La señora, que debe tener más de sesenta
años, se prende con fuerza del sillón reclinable en la sala VIP de un cine
congelado dentro de un centro comercial. La señora tiene el cuerpo, desde el
torso hacia arriba, echado hacia delante, hacia la pantalla, y las piernas
recogidas debajo de su cintura. La señora podría o no estar temblando, eso no
queda claro, pero la luz de la pantalla tiembla sobre su cara cuando la señora
le dice a su esposo tengo ganas de hacer
pipi, pero no me puedo ir. La señora está viendo Interstellar, la nueva película de Christopher Nolan, que dura tres
horas.
En 2008, cuando se estrenó The Dark Knight, Christopher Nolan pasó
de ser un director-para-cinéfilos interesante y atrevido e ingenioso a ser una
especie de fenómeno pop intelectual. Nolan hizo de Batman una obra de arte, una
pieza de entretenimiento tan seria que se prestaba y se prestó y se prestará
para todo tipo de análisis: cinematográficos, filosóficos, políticos, psiquiátricos,
existenciales. A mí me cambió la vida porque, a partir de The Dark Knight, empecé a leer comics y a tomármelos en serio y supe
que lo que había hecho Nolan, con sobra de méritos, era la continuación de una
larga y oscura y perturbada tradición de justicia inalcanzable y sed de
venganza.
La señora mira la pantalla del cine como
una niña pequeña miraría, desde la ventana del ático de su casa, una batalla en
el cielo. Tiene los ojos muy abiertos y hace varios gestos con la boca: se
muerde los labios en señal de intriga, saca la lengua en señal de asombro, empina
los labios en señal de cuestionamiento o deliberación (o, quizás, de un
aburrimiento pasajero). Pero hay un momento en que la señora desenrolla sus
piernas y suelta el sillón y deja caer su cuerpo hacia atrás. Es cuando Matthew
McConaughey descubre que está en otra dimensión y flota detrás de la biblioteca
del cuarto de su hija. O, mejor dicho, cuando Matthew McConaughey flota dentro
de Relativity, el cuadro que el
holandés M.C. Escher dibujó en 1953 y que bien podría explicar sin palabras la
tesis científica de Interstellar. En ese momento, la señora toma una decisión
que, teniendo en cuenta sus circunstancias, es de vida o muerte. La señora
decide aguantarse las ganas de orinar.
Después de The Dark Knight, en 2010, se estrenó Inception, y se estrenó también una especie de debate. Se dijo que con
Inception, Nolan, más o menos, se
graduaba como el gran director de nuestro tiempo o por lo menos de los tiempos
que corren en Hollywood.
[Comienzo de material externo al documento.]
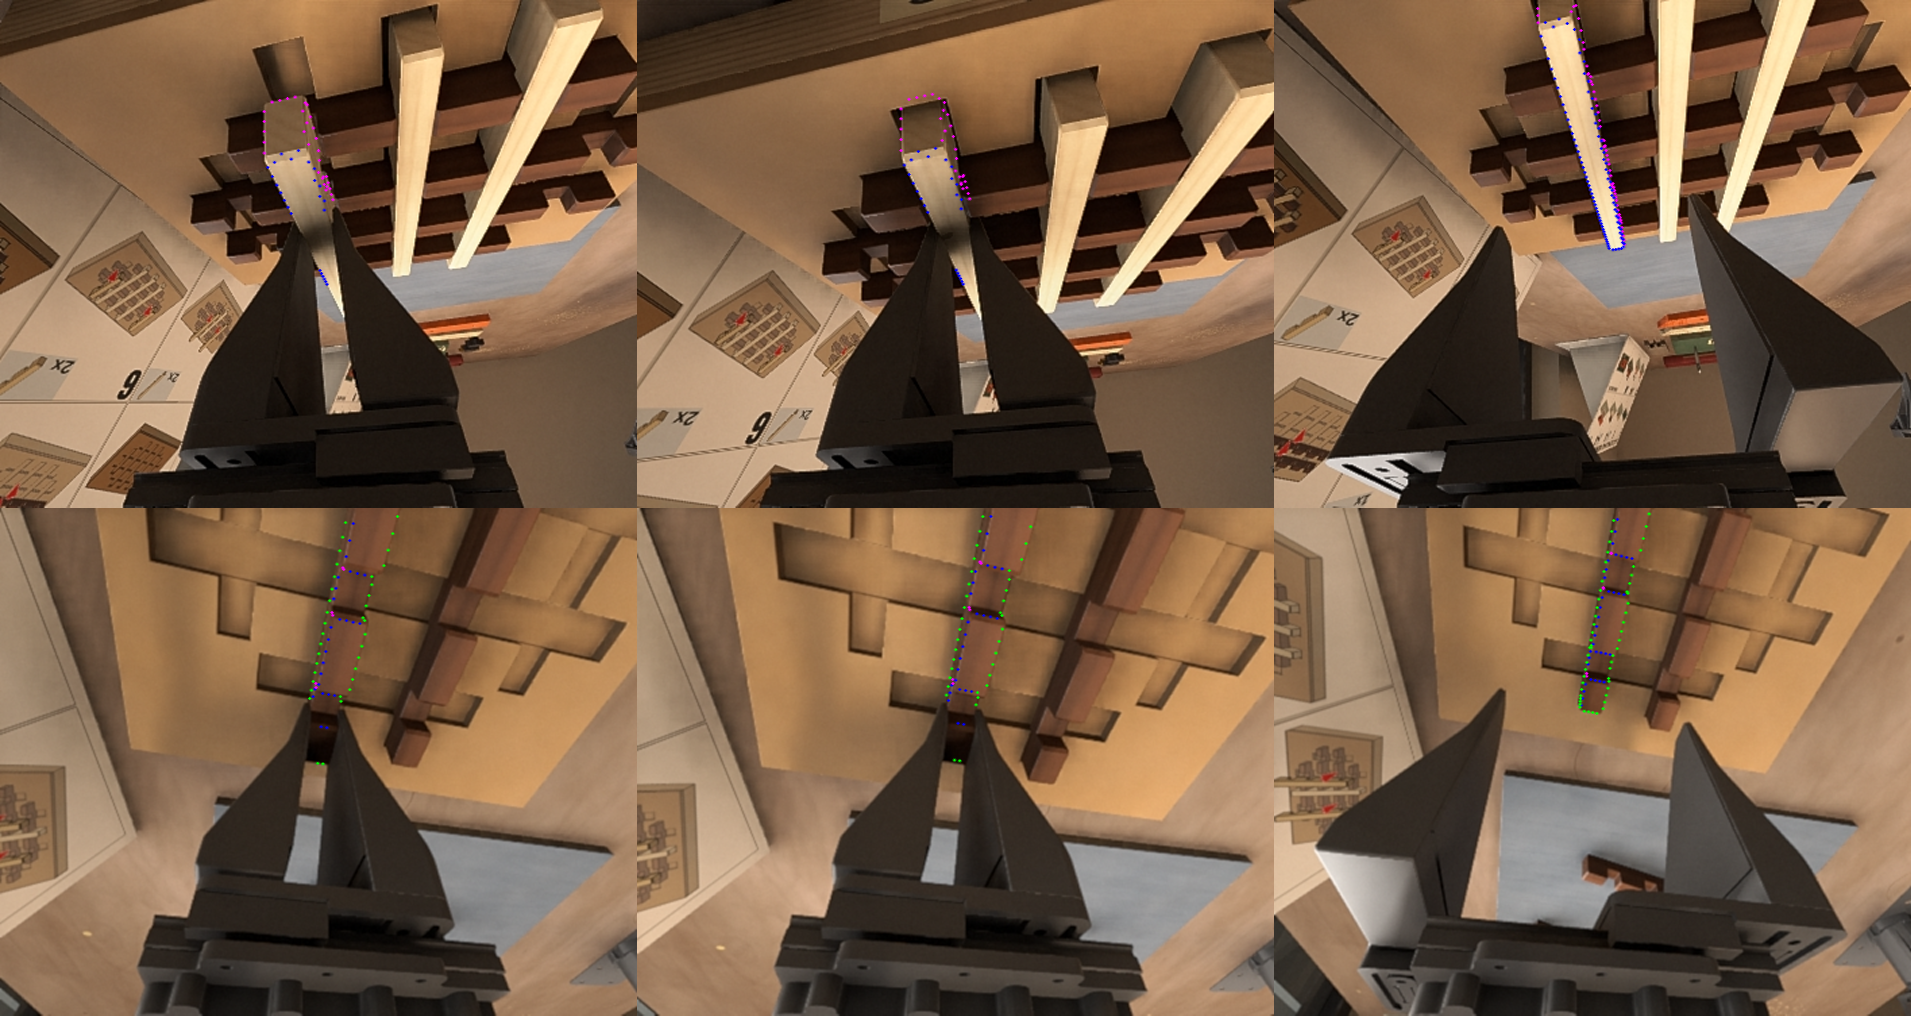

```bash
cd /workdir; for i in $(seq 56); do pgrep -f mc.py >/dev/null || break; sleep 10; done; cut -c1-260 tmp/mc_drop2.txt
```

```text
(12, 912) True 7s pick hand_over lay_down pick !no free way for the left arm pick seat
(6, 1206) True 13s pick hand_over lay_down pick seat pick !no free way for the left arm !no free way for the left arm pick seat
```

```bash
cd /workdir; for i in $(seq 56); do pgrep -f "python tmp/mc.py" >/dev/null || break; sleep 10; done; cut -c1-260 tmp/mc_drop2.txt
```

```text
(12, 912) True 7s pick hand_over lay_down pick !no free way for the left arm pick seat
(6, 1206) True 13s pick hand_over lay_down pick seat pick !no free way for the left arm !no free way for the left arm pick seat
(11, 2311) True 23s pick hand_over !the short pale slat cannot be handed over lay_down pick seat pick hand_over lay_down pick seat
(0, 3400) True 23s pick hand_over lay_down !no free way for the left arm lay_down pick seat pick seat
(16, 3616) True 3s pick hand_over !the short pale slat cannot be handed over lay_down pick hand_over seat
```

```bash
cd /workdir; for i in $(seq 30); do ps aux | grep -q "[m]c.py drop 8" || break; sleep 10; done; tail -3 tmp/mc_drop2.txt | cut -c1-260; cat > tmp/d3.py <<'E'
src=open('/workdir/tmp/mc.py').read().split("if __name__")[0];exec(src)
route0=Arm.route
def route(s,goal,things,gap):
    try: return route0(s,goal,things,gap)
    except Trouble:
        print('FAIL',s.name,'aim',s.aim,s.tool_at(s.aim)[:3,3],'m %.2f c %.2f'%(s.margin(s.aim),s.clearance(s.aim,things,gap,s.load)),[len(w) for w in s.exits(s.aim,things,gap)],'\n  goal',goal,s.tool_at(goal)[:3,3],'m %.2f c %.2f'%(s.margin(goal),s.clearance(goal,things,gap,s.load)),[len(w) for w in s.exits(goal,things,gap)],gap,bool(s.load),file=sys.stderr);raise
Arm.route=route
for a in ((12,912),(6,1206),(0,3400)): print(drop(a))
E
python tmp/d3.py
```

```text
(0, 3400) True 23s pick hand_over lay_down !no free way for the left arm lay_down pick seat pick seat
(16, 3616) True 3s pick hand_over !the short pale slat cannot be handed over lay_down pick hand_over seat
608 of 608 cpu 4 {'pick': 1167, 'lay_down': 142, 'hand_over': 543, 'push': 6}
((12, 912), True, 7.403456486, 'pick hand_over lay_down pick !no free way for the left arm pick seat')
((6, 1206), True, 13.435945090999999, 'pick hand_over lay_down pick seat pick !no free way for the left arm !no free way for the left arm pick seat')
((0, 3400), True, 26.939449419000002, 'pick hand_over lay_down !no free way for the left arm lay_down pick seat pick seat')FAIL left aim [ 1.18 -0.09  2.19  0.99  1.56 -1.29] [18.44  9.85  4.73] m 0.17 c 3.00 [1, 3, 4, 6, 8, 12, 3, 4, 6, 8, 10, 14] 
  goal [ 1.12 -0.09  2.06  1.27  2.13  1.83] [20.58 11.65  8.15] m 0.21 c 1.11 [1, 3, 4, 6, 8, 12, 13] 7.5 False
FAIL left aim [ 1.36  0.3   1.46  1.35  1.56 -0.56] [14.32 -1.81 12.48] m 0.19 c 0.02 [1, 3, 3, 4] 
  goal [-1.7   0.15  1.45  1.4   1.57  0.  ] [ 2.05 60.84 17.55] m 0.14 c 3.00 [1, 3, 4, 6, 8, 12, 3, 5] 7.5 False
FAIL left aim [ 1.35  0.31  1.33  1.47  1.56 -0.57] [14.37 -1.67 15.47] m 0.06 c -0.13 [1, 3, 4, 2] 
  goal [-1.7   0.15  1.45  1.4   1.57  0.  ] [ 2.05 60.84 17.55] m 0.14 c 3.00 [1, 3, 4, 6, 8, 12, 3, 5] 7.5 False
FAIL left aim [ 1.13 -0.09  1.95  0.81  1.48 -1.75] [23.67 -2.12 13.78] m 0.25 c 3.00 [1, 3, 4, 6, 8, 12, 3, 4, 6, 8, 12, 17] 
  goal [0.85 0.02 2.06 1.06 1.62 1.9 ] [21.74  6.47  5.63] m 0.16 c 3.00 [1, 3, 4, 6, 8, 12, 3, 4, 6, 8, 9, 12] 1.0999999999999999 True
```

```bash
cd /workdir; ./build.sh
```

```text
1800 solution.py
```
Se lo comparó, claro, con Kubrick, pero esta
comparación, dependiendo del contexto y de quien la haga, puede ser lo mismo un
halago que un insulto: Kubrick, que sin duda habita todavía varias dimensiones
al mismo tiempo, tenía mucha forma y mucho fondo y hasta sentido del humor,
pero de lo que se dice feeling tuvo poco:
Barry Lyndon, Eyes Wide Shut y, claro,
la lenta y dolorosa y melódica muerte de HAL 9000 en 2001. Cuando vi Inception
pensé que sí, el argumento era pretencioso y engorroso y sobregirado, pero
inteligente, y sí, la puesta en escena, la realización de ese argumento, era
una hazaña en sí misma (los cuatro Oscars que ganó fueron en categorías
técnicas), y sí, es verdad, poca gente con la popularidad y la capacidad de
recaudación de Nolan se hubiese atrevido a hacer algo así, pero su porcentaje
de feeling era demasiado bajo: no
había nadie a quien se pudiera querer, ningún personaje que me preocupara genuinamente,
ningún lazo emocional. Volví a verla meses después, en casa, lejos de la
histeria colectiva, y, sin el menor asomo de culpa o sentimiento de derrota,
tiré la toalla antes de la primera hora.
Durante media hora, quizás más, la señora
que debe tener más de sesenta años no produce sonido alguno ni mueve las partes
de su cuerpo: ni un pie, ni un cabello, ni una uña. La señora permanece atrapada,
cautivada, conmovida. Cuando descubre, cuando todos los que estamos en ese cine
congelado descubrimos que en Interstellar
el tiempo es circular y sentimental, que “ellos” son o somos nosotros, la
señora suelta un suspiro y por un momento parecería estar a punto de llorar,
pero no llora, sólo le dice a su marido ah,
ok… ya entendí, Mi Rey. Minutos más tarde, cuando la película vuelve a la
ciencia y a la acción, la señora inhala largos trozos de aire y ese aire pasa
por entre sus dientes y suena como la voz de las serpientes. La señora recuerda
sus ganas de orinar, pero se las aguanta como macha.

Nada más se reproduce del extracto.